Mathematical decision making theory has been successfully applied to the neuroscience of sensation, behavior, and cognition, for more than fifty years. Classical models rely on the assumption that the environment doesn't change during the period of observation. This assumption has been relaxed in more recent studies of adaptive decision making. We develop new ideal observer -- Bayes-optimal -- models for this latter setting; and more specifically for the case in which temporal integration of noisy evidence improves choice accuracy. The generative model of the stimulus is a Hidden Markov Model that the ideal observer must filter, and more generally learn. In a first part, we derive and study models tailored to pulsatile evidence with Poisson-distributed timing. We characterize the model parameters that determine choice accuracy, and compare the ideal observer to a finely tuned linear-leak model. We show that the linear model is both more sensitive to parameter perturbation and easier to fit to choice data. In a second part, we derive Bayes-optimal models that learn the change rates of their environment.

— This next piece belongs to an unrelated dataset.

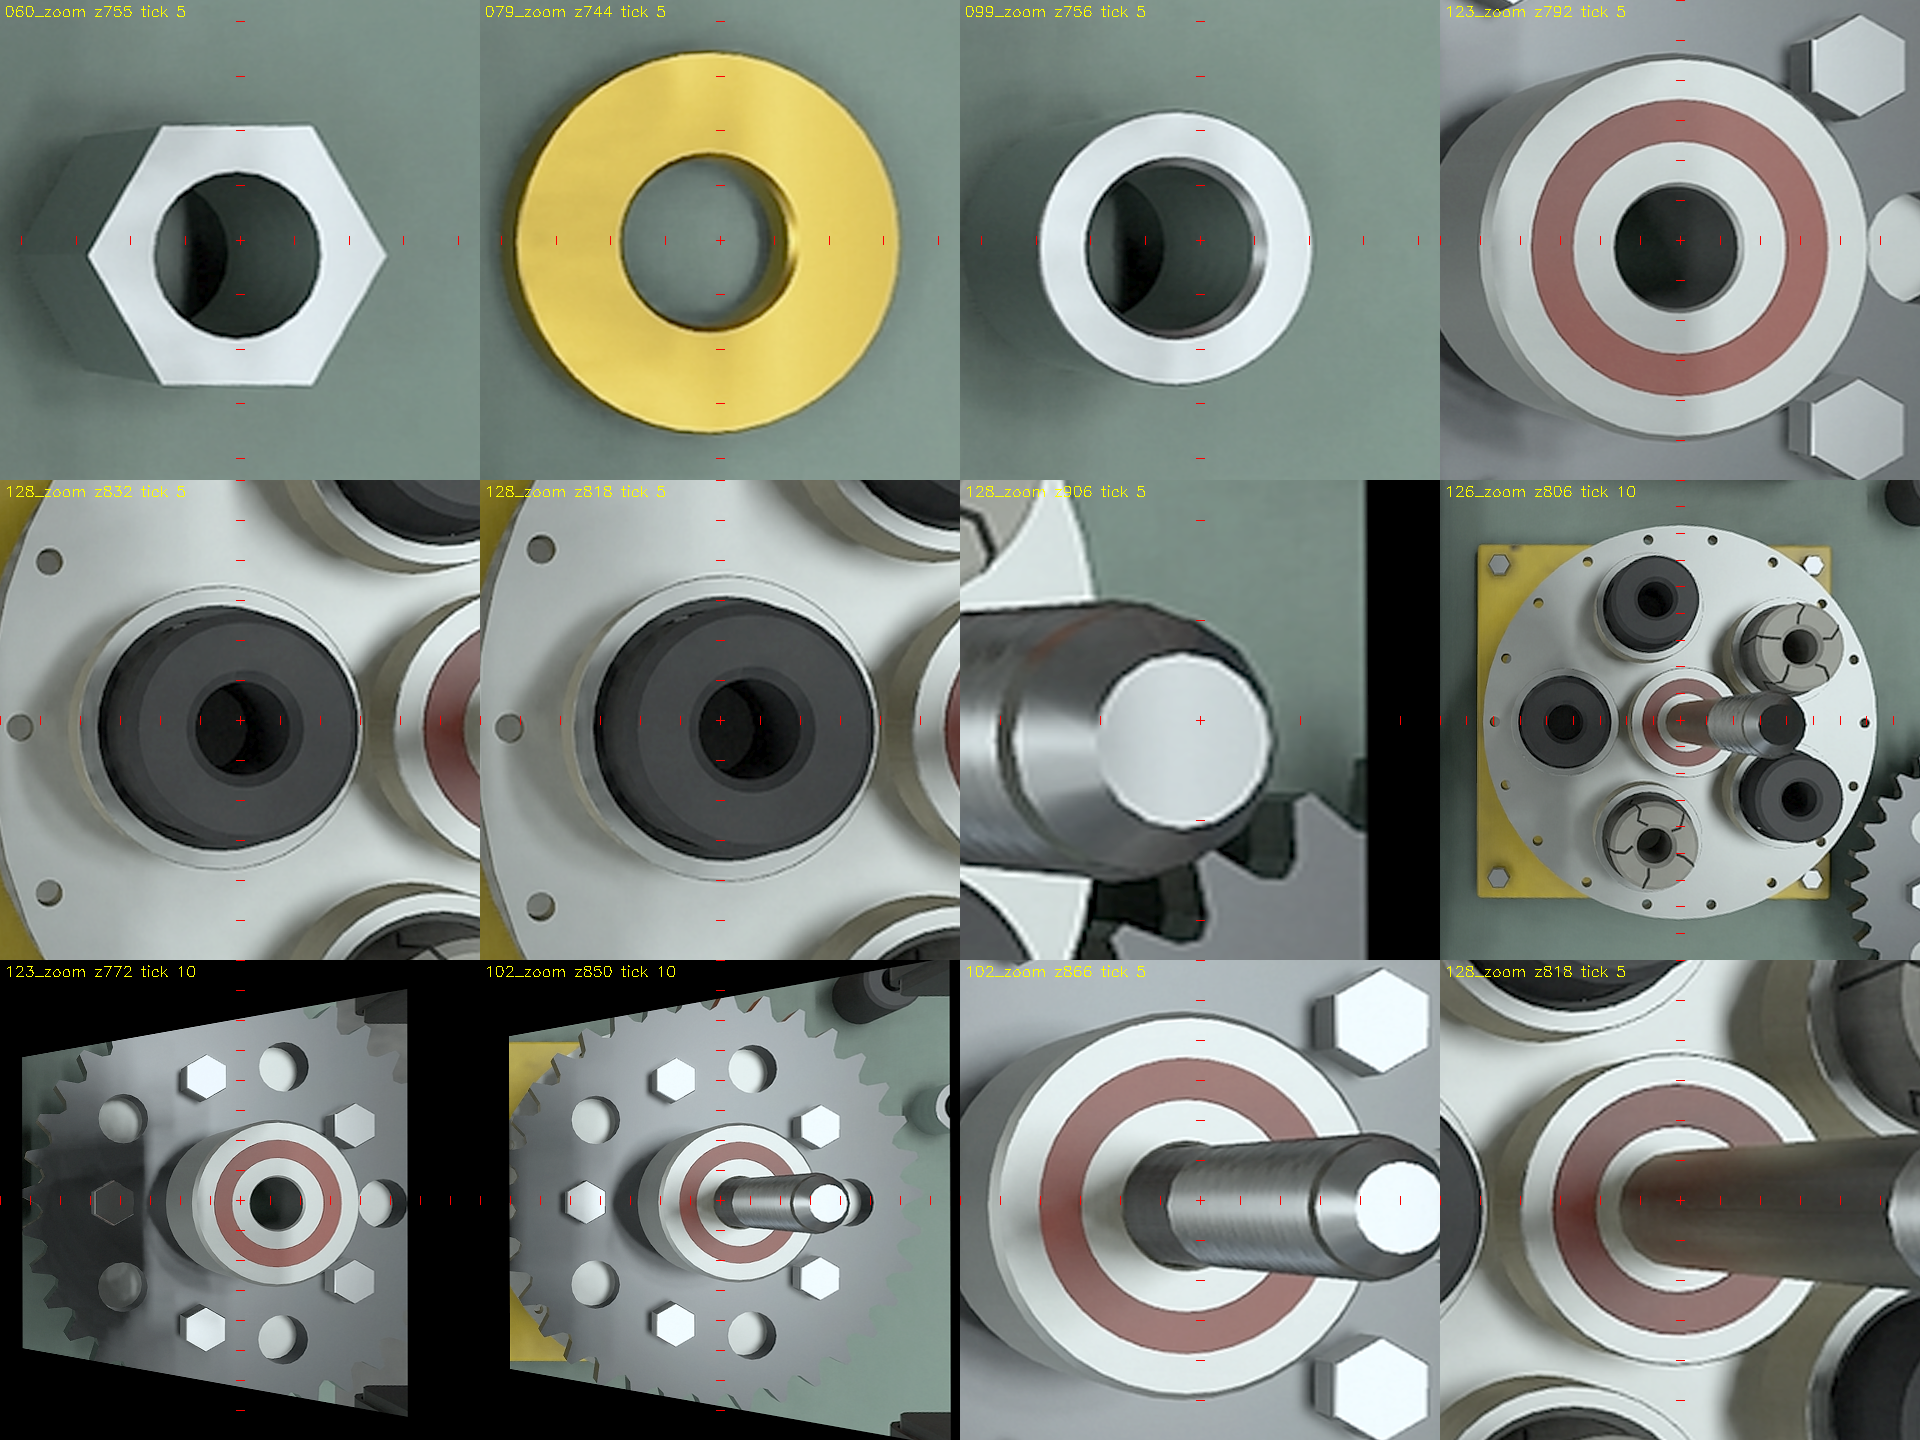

We do so in several configurations: in discrete time, in continuous time, when more than one change rate must be learned, and for both pulsatile and continuously arriving, drift-diffusion type evidence. We find that such learning models may outperform wrongly tuned known-hazard rate models, but are hard to implement computationally. We conclude that the mathematical study of optimal decision making is crucial for at least three reasons. First, it helps develop an intuition about the various computations required to perform a task. Second, Bayes-optimal models allow benchmarking accuracy and other dependent variables from experiments. Finally, from them, approximate schemes may be built, hopefully taking us one step closer to understanding the human brain.